- Born: 28 June 1965 (age 60) Montreal, Quebec, Canada
- Occupations: Former franchise owner and president of Genève-Servette HC and Servette FC

= Hugh Quennec =

Canadian-Swiss sports executive

Hugues "Hugh" Quennec (born 28 June 1965) was the principal owner and president of the two primary sports teams of Geneva, Switzerland: Genève-Servette HC (GSHC) and Servette FC. He held Genève-Servette HC from 2005 until being bought out for a symbolic fee of 1 Swiss franc (CHF) in 2017 and helmed Servette FC from March 2012 until 2015.
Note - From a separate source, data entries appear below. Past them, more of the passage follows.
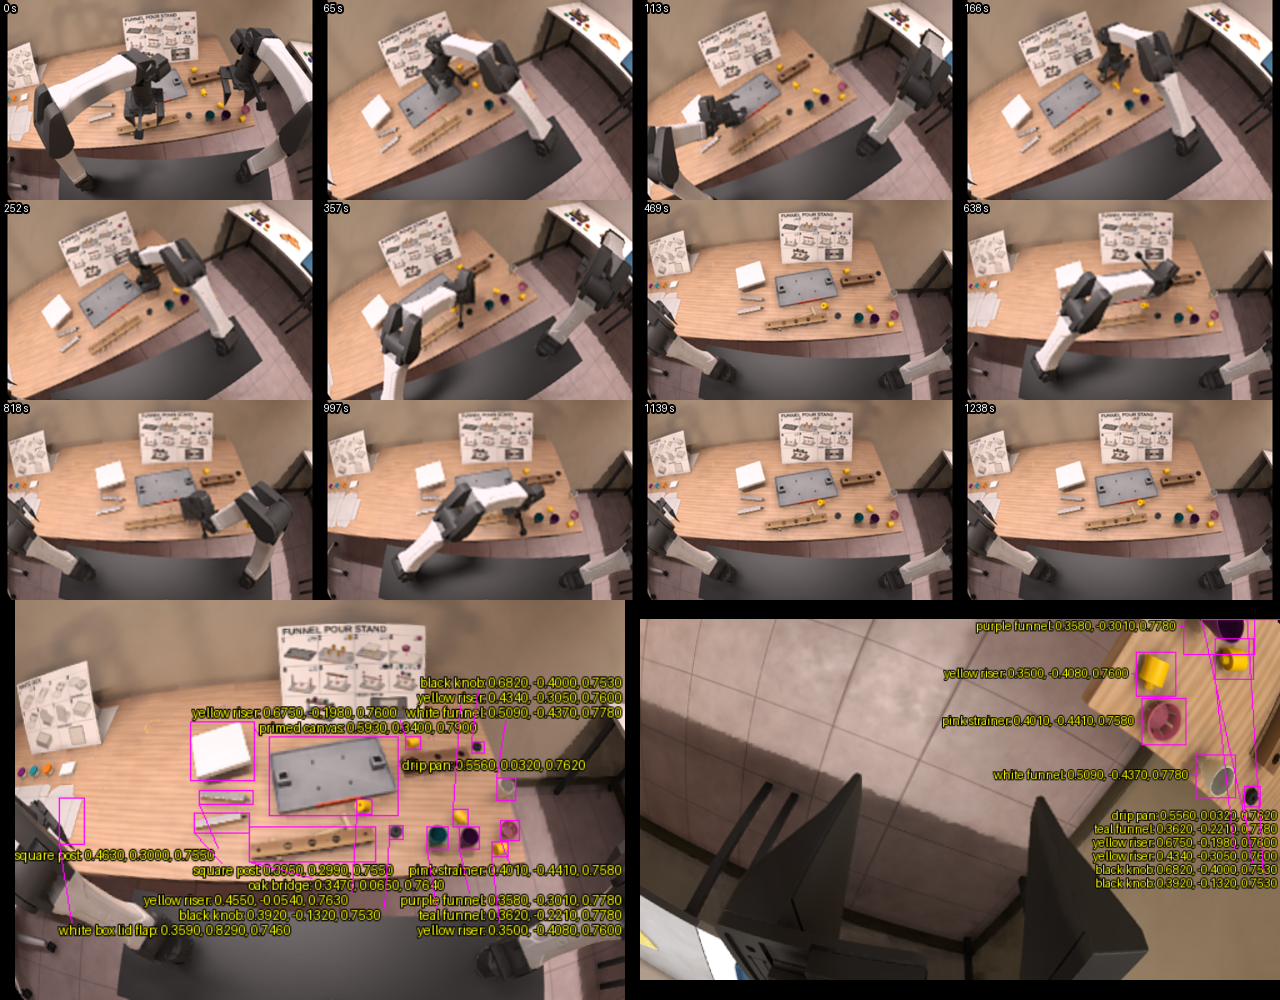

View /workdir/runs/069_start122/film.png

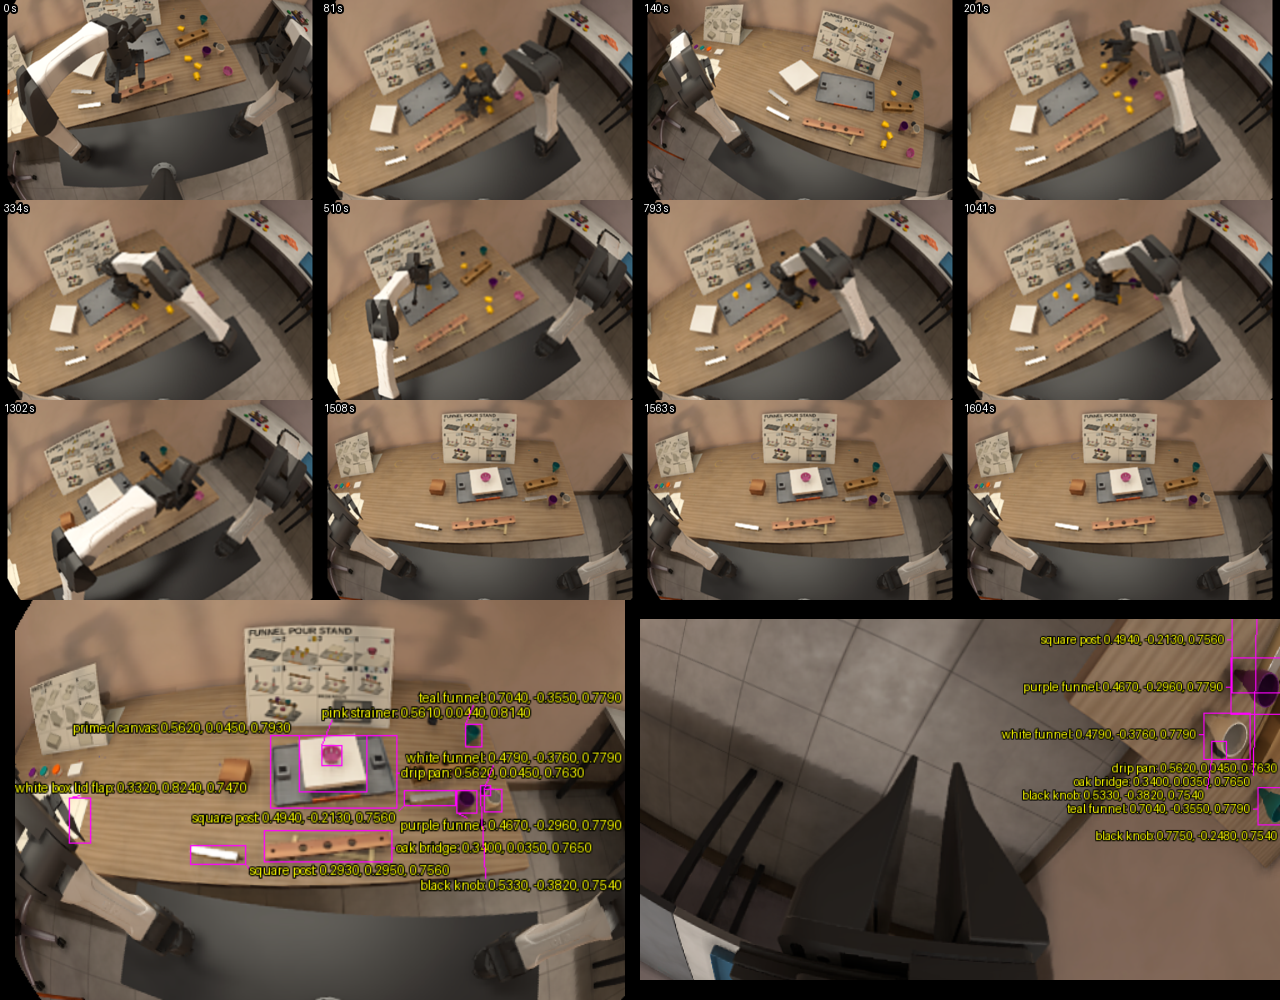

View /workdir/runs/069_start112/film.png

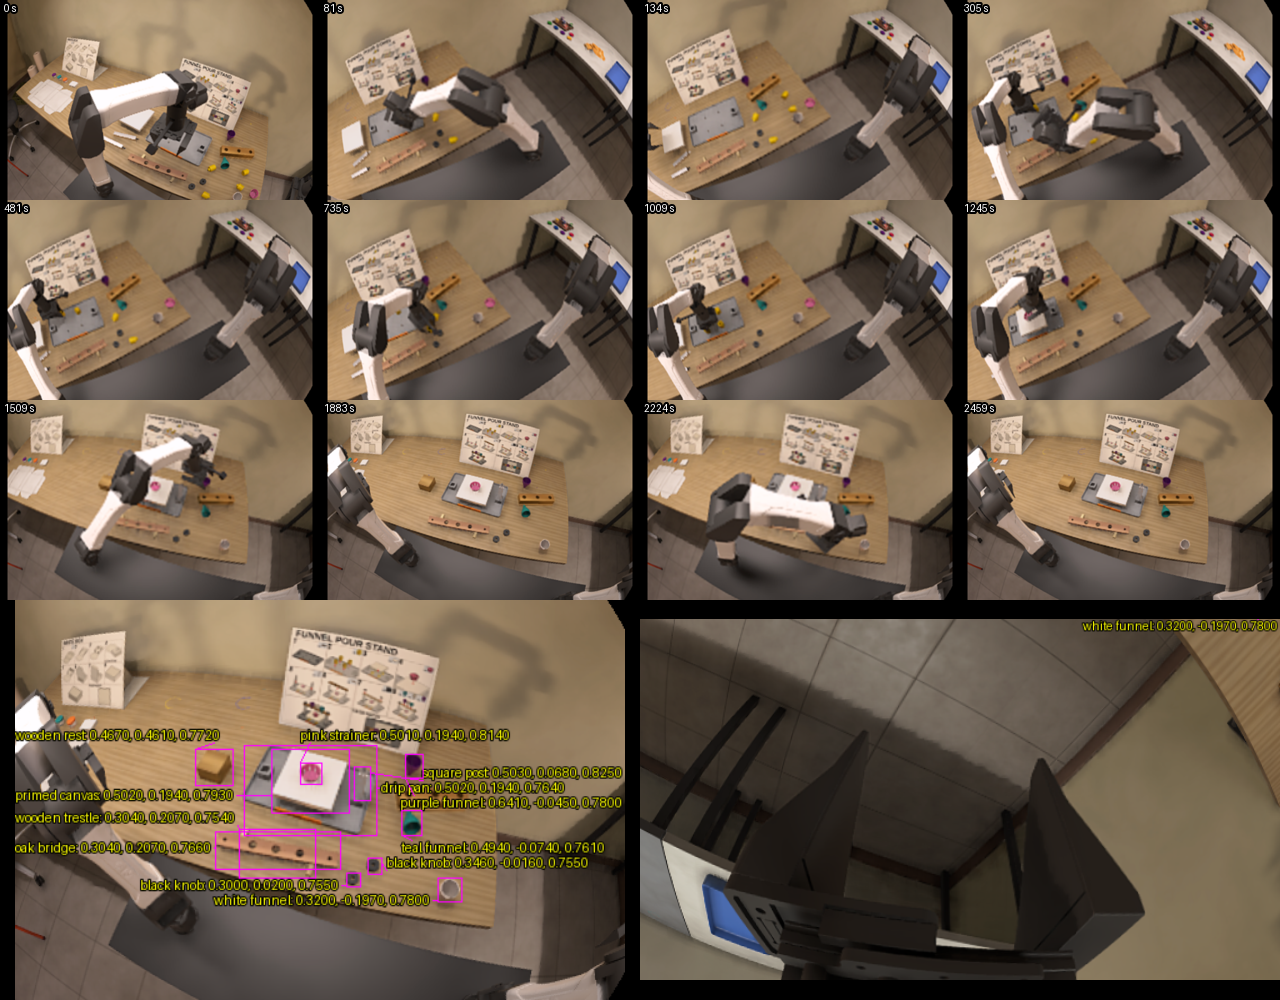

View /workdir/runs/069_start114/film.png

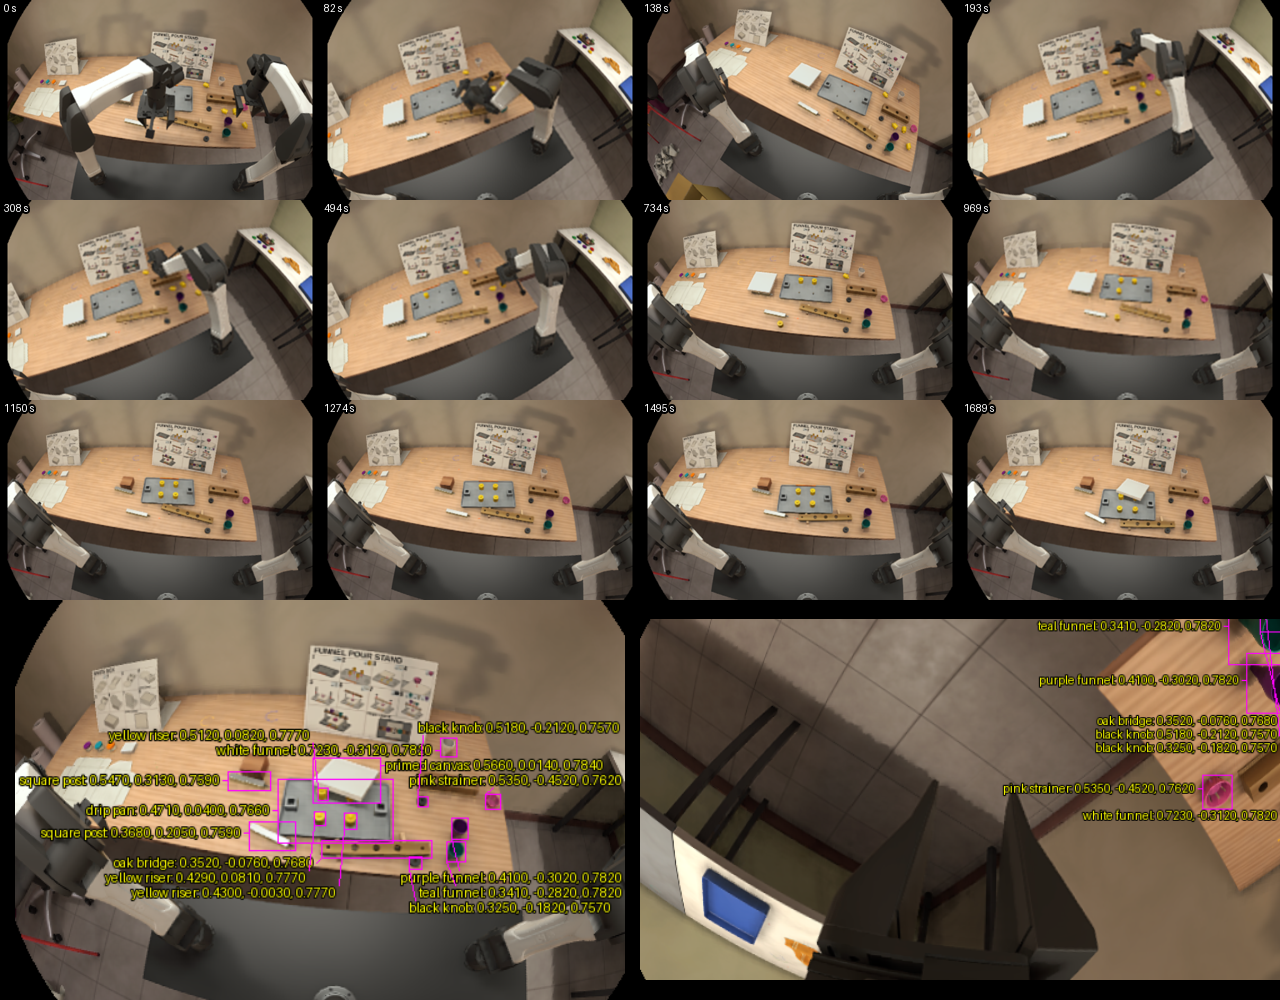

He had been the president of GSHC for seven years when Servette FC began experiencing significant financial difficulties in early 2012. He agreed to purchase Servette FC for a symbolic fee of 1.00 CHF in March 2012. Quennec was able to successfully turn around the club's financial difficulties, avoiding bankruptcy and ensuring the club would continue to participate in the Swiss Super League for the 2012–13 season.

== Personal life ==
Quennec was born in Montreal, Quebec, Canada to a Swiss mother from Fribourg and a French father from Brittany. He holds both Canadian and Swiss citizenship.

His daughter, Kaleigh Quennec, is a member of the Swiss women's national ice hockey team.